(Formerly: PKU Test)
Newborn screening programs are run by state or national governing bodies with the goal of screening all infants born in the jurisdiction. The number of diseases screened for is set by each jurisdiction and can vary greatly.
Screening is performed for diseases that can cause serious problems for the baby if not recognized and treated early. Babies with these diseases can appear normal at birth, but irreparable harm, such as permanent brain damage, growth retardation, sepsis, or death, can happen with the onset of clinical symptoms.

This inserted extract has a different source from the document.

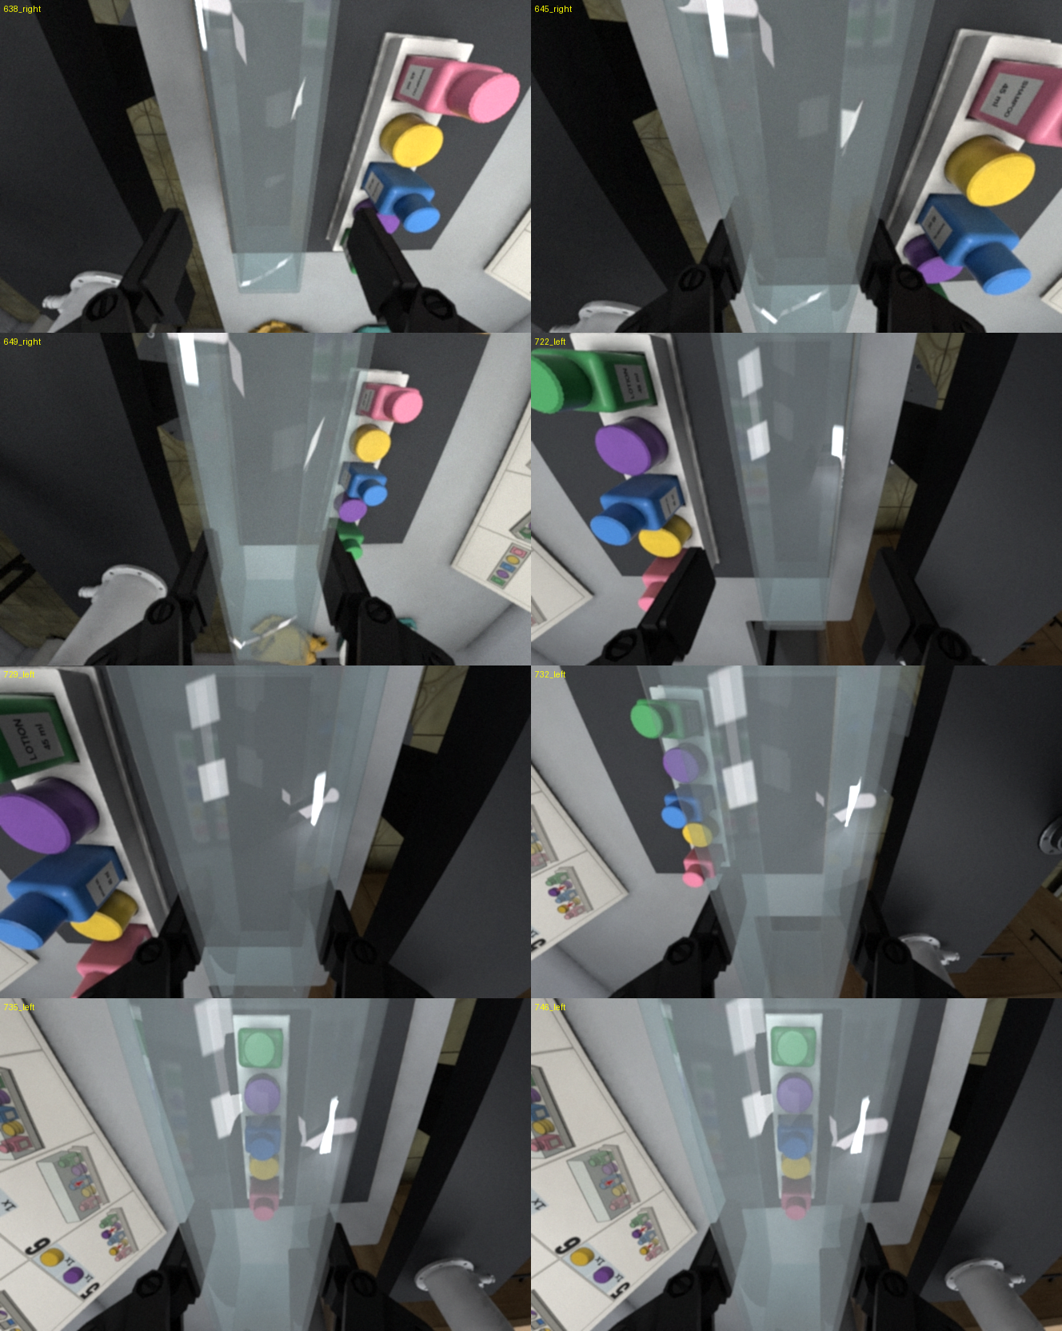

A public-private partnership in Utah:
In 2003, ARUP purchased rights to a mass spectrometry method that allows simultaneous analysis of multiple newborn diseases. At
the time, newborns in Utah were screened for only four diseases. ARUP approached the Department of Health, funded a year-long
pilot program, actively lobbied with insurers and legislatures, and facilitated the expansion of newborn screening under state law.
Presently, approximately 40 diseases are screened under the Utah program thanks to the mass spectrometry technique. ARUP also performs the majority of confirmation tests for babies who were screened positive through the Utah program and works with medical geneticists involved in the continued care of affected patients.
For Utah's most current list of screened disorders, please visit the Utah Department of Health Services website.
Reaching out to other states:ARUP currently serves the state of California with a number of confirmatory tests to support its newborn screening program. Other states can potentially leverage the comprehensive program available in Utah.
- ARUP is a state-owned entity (owned by the University of Utah).
- ARUP performs all of the screens and confirmatory tests that utilize tandem mass spectrometry. PKU-diet monitoring is also performed by ARUP. The Utah Department of Health performs screens using other laboratory methods and oversees education and follow-up of the program.
- ARUP also provides screening for SCID (TREC assay) and confirmatory tests involving enzymatic techniques (e.g., hemoglobinopathies, biotinidase, galactosemia, etc.)
- Utah’s current program requires two screening specimens (dry blood spots):
- The first specimen is collected between 24 and 48 hours or right before discharge from the hospital.
- The second specimen is collected between 7 and 28 days of age, usually at the two-week well-child check. However, it may be done up to 1 year of age if it was not performed during the optimal time period.